In Nomine etc..
"Good teacher, what must I do to inherit eternal life?" This is a real question, asked by a genuine seeker, to use a modern word, of a well-known traveling teacher. In our time, there are numbers of traveling teachers willing to tell us how to inherit eternal life, or attain enlightenment, or discover wisdom, and most of them expect to be paid for the information. In our story in today's Gospel, a payment is indeed demanded, but the teacher is not the intended beneficiary. Although the focus of the story appears to be money and the attitude of the rich man to it, the details of the story actually lead us elsewhere in a search for what Jesus is telling us here.Notice what Jesus says first. He replies with another question: "Why do you call me good?" He is deflecting the rich man's courteous, respectful approach. Also, it is standard rabbinical technique to answer a question with another question. It returns the questioner to himself, perhaps to seek his answer within, and not necessarily to look for a solution outside himself, to evade having to think for himself. Then Jesus goes on to say, "You know the commandments," and recites six of them. The questioner appears to be looking for the obvious, pat, conventional answer: follow the standard, universal moral code, the Ten Commandments, and everything will be fine. The rich man says, "Teacher, I have kept all these since my youth." No doubt he expects Jesus to say, "Then you will inherit eternal life. No problem. Nothing to worry about. Next question."
But that is not what Jesus does. The Gospel says, "Jesus, looking at him, loved him, and said, You lack one thing: go, sell what you own, and give the money to the poor, and you will have treasure in heaven; then come, follow me."

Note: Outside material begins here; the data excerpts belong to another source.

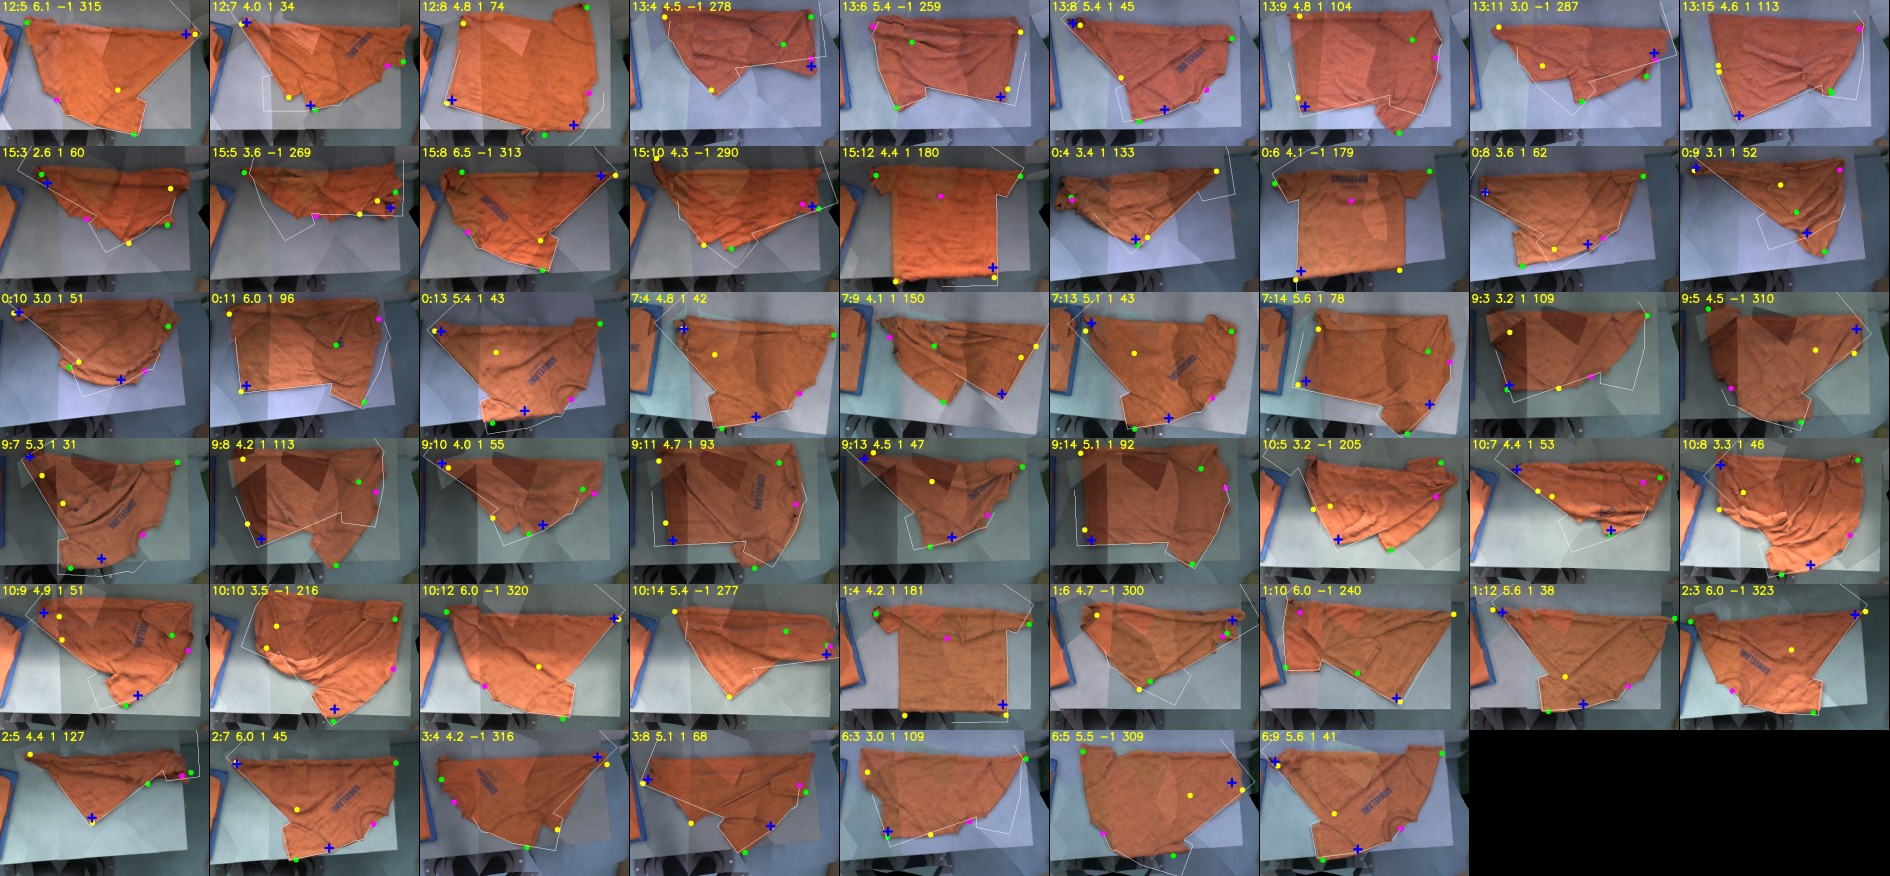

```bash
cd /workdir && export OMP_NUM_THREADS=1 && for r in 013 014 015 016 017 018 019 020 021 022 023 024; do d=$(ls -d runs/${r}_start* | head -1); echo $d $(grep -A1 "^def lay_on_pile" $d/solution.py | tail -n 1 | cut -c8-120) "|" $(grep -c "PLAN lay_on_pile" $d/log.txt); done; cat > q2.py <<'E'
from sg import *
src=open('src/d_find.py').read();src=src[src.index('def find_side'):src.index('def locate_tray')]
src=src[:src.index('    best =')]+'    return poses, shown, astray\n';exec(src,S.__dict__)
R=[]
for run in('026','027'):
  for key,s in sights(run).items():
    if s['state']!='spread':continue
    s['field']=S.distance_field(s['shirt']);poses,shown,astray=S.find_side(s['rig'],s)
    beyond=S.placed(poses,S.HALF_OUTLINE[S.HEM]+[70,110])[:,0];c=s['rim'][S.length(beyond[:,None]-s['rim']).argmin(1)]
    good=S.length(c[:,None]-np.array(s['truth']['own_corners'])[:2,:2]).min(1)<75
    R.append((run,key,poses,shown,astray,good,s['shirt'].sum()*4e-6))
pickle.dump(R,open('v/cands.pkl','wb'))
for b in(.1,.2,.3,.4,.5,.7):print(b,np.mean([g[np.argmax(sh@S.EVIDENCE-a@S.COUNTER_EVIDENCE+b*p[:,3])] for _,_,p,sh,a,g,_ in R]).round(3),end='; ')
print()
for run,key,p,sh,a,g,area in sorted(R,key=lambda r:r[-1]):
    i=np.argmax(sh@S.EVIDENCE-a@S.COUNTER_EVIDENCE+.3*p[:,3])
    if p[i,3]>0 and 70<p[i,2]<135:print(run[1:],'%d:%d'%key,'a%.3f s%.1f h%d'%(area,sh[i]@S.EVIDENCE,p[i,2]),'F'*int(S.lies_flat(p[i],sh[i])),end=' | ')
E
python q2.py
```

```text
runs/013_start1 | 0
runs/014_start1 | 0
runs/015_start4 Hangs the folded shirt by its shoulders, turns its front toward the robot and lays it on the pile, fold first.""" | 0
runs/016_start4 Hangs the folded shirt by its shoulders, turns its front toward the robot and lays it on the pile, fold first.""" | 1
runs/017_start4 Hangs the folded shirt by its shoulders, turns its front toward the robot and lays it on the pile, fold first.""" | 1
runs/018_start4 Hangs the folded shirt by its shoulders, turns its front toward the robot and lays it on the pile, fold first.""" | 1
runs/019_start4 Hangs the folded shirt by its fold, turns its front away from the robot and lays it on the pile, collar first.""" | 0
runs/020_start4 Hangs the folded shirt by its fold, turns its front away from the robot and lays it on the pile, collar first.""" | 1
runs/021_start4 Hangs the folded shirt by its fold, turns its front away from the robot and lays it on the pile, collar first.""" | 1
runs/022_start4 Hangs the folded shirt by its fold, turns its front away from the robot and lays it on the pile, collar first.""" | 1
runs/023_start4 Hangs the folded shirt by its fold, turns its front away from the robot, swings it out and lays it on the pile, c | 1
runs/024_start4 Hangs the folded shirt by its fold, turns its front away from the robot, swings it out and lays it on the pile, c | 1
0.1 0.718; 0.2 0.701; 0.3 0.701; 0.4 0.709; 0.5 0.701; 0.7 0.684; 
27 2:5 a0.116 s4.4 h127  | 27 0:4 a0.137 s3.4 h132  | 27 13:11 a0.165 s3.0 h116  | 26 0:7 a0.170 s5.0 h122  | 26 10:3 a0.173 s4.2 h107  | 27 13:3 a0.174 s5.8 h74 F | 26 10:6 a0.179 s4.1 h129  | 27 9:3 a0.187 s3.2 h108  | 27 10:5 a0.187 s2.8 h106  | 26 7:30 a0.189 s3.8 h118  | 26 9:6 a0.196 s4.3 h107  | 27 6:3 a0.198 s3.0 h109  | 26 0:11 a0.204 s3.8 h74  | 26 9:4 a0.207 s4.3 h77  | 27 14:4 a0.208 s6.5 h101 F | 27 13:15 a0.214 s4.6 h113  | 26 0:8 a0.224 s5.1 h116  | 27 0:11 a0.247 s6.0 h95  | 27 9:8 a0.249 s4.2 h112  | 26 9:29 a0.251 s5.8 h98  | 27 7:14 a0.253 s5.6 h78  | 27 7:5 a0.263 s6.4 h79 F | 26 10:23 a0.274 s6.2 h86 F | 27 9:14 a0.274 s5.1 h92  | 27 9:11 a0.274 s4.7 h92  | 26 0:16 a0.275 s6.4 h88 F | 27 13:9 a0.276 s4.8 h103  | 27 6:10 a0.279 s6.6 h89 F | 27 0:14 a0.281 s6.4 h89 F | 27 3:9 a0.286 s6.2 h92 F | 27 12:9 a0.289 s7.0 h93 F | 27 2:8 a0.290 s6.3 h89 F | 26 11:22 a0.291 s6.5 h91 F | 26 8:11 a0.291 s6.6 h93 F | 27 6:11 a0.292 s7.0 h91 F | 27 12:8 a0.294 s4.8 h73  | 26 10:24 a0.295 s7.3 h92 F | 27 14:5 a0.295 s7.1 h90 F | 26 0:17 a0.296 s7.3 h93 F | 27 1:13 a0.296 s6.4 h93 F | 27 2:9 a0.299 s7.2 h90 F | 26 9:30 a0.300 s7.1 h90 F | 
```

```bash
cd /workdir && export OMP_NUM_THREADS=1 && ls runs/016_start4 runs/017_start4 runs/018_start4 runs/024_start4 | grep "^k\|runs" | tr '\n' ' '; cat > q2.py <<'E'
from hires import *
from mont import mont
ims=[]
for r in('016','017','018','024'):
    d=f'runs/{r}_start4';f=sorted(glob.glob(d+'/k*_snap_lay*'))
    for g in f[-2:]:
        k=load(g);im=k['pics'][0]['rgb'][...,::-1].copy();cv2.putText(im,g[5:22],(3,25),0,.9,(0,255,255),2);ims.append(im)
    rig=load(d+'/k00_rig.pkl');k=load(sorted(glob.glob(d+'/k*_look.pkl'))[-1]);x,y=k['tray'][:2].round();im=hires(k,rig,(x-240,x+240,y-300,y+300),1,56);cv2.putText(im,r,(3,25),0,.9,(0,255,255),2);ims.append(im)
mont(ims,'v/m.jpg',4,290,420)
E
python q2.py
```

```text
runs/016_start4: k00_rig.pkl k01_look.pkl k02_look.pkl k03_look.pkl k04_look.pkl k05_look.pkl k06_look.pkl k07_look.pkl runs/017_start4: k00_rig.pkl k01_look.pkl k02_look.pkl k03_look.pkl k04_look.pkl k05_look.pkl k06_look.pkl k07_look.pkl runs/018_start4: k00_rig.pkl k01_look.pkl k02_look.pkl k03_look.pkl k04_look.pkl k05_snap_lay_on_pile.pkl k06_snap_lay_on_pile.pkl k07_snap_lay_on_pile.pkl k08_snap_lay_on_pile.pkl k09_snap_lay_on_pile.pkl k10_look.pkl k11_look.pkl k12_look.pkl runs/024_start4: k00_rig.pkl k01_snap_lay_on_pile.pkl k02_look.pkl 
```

Jesus, looking at him, loved him. Loved him! Jesus looked at him and loved him. This is a remarkable sentence. There is a lot of meaning, a lot of insight, behind these words, a meaning of which I have had only a glimmer. Perhaps we, at one time or another, have encountered another person who saw us, really saw us, really saw us, knew us, loved us as we were. It is a description of an enlightened spiritual guide. I know that not everyone has this experience, but it is at least possible. Between the seer and the seen there is no filter or barrier or misunderstanding. Between the two there is real awareness, attention, affection, love. That is what is happening here, in a flash, between Jesus and the rich man. Jesus saw him, heard him, knew him, loved him, and knew immediately what was needed.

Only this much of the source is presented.